The present study was done to assess the role of sudden cardiac death (SCD) among the presenting manifestations of and fatalities from cardiac sarcoidosis (CS).We analysed altogether 351 cases of CS presenting from year 1998 through 2015 in Finland. There were 262 patients with a clinical diagnosis and treatment of CS, 27 patients with an initial lifetime diagnosis of giant cell myocarditis that was later converted to CS, and 62 cases detected at autopsy and identified by screening >820 000 death certificates from the national cause-of-death registry. The total case series comprised 253 females and 98 males aged on average 52 years at presentation. High-grade atrioventricular block was the most common first sign of CS (n = 147, 42%) followed by heart failure (n = 58, 17%), unexpected fatal (n = 38) or aborted (n = 12) SCD (14%), and sustained ventricular tachycardia (n = 48, 14%).
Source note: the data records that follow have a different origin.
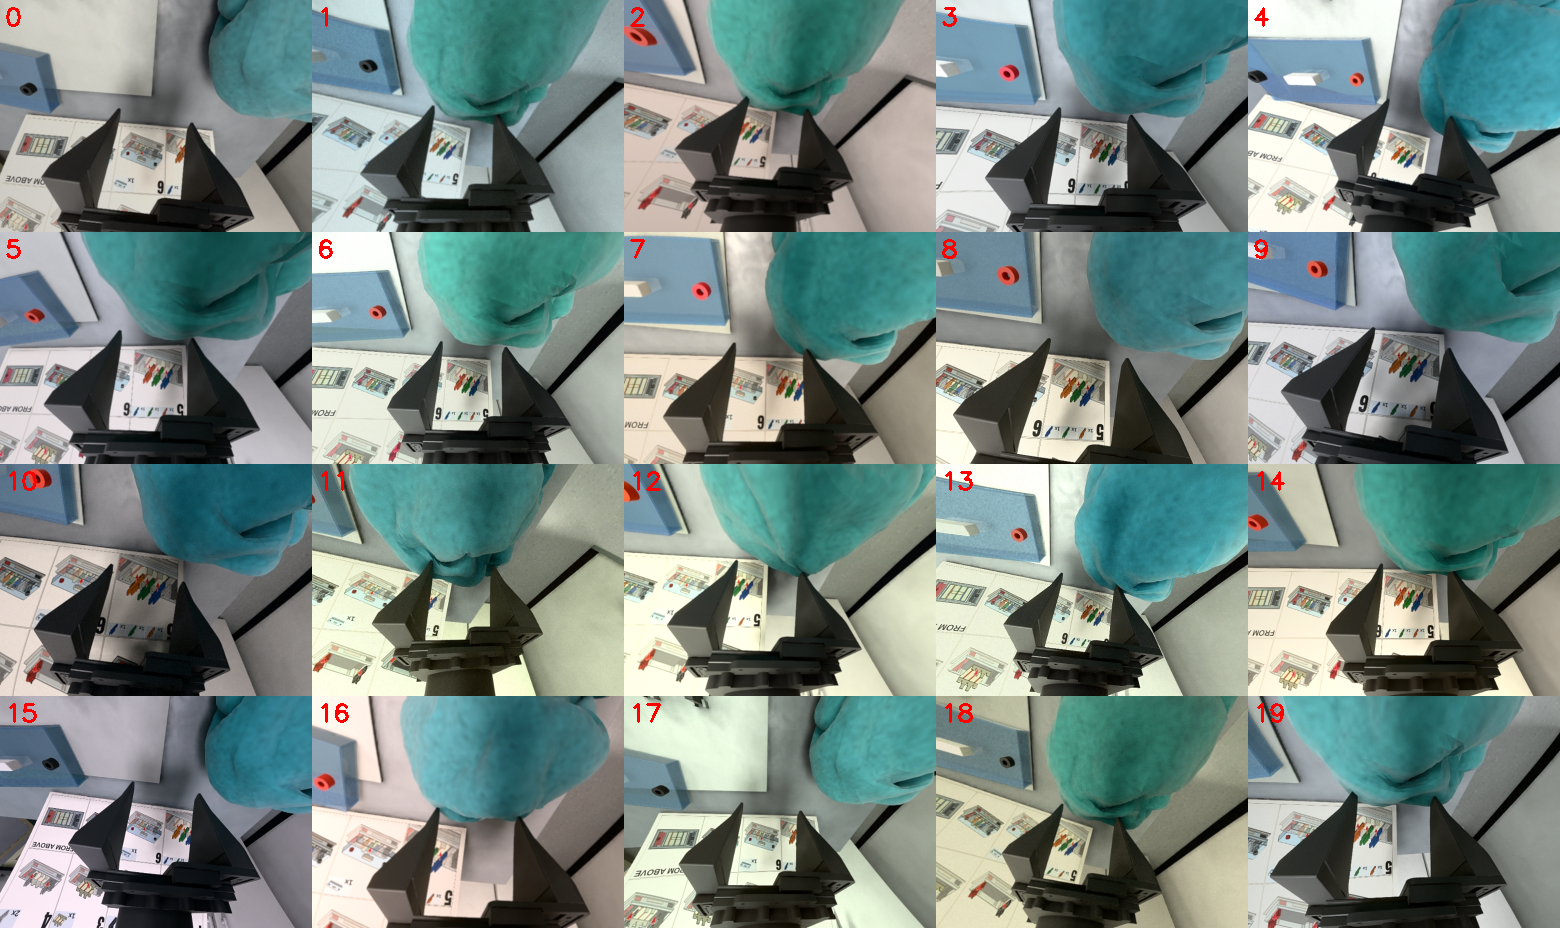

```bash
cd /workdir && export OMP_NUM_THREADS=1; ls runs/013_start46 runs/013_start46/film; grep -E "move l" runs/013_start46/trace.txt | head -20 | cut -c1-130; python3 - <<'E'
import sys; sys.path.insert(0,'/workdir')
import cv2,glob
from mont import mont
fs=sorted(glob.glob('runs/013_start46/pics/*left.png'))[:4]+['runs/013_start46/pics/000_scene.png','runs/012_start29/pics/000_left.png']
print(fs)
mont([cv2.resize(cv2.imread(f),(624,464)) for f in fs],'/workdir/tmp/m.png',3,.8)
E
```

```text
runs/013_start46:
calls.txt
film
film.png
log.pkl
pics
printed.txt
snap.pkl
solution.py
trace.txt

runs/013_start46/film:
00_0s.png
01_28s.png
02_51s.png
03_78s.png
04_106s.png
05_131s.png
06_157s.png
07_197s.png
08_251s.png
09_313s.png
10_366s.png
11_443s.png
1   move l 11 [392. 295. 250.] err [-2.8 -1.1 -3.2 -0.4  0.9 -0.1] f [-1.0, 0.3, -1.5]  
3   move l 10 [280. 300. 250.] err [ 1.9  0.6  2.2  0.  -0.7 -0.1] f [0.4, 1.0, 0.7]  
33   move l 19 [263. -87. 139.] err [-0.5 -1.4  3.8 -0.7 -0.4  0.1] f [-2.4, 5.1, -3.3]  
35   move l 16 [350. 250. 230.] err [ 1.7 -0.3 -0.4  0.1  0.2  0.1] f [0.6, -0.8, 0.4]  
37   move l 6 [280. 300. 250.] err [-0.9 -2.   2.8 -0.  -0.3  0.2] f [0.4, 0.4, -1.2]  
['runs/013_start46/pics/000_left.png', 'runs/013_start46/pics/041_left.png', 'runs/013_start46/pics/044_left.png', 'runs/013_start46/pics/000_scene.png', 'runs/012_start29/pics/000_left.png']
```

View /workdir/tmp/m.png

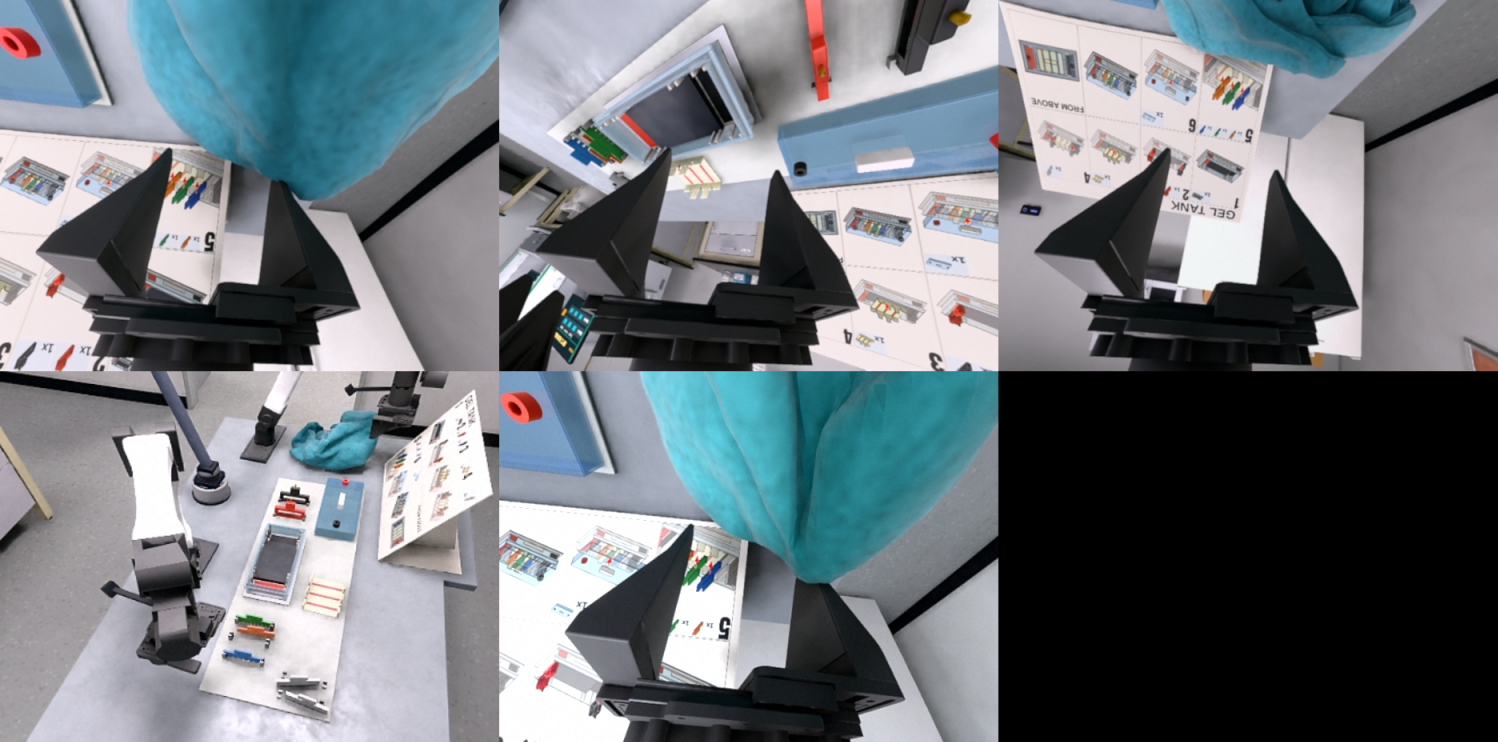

Severe coronary artery disease was found at autopsy concomitant with CS in four of the 38 cases presenting with fatal SCD. Of all deaths recorded till the end of 2015, 64% (n = 54/84) were unexpected SCDs from CS that had either been silent during life or defied all attempts at diagnosis. The Kaplan-Meier estimate (95% CI) of survival from symptom onset was 85% (80-90%) at 5 years and 76% (68-84%) at 10 years.Together fatal and aborted SCD constitute 14% of the presenting manifestations of CS. Nearly two-thirds of all fatalities from CS are caused by undiagnosed granulomas in the heart.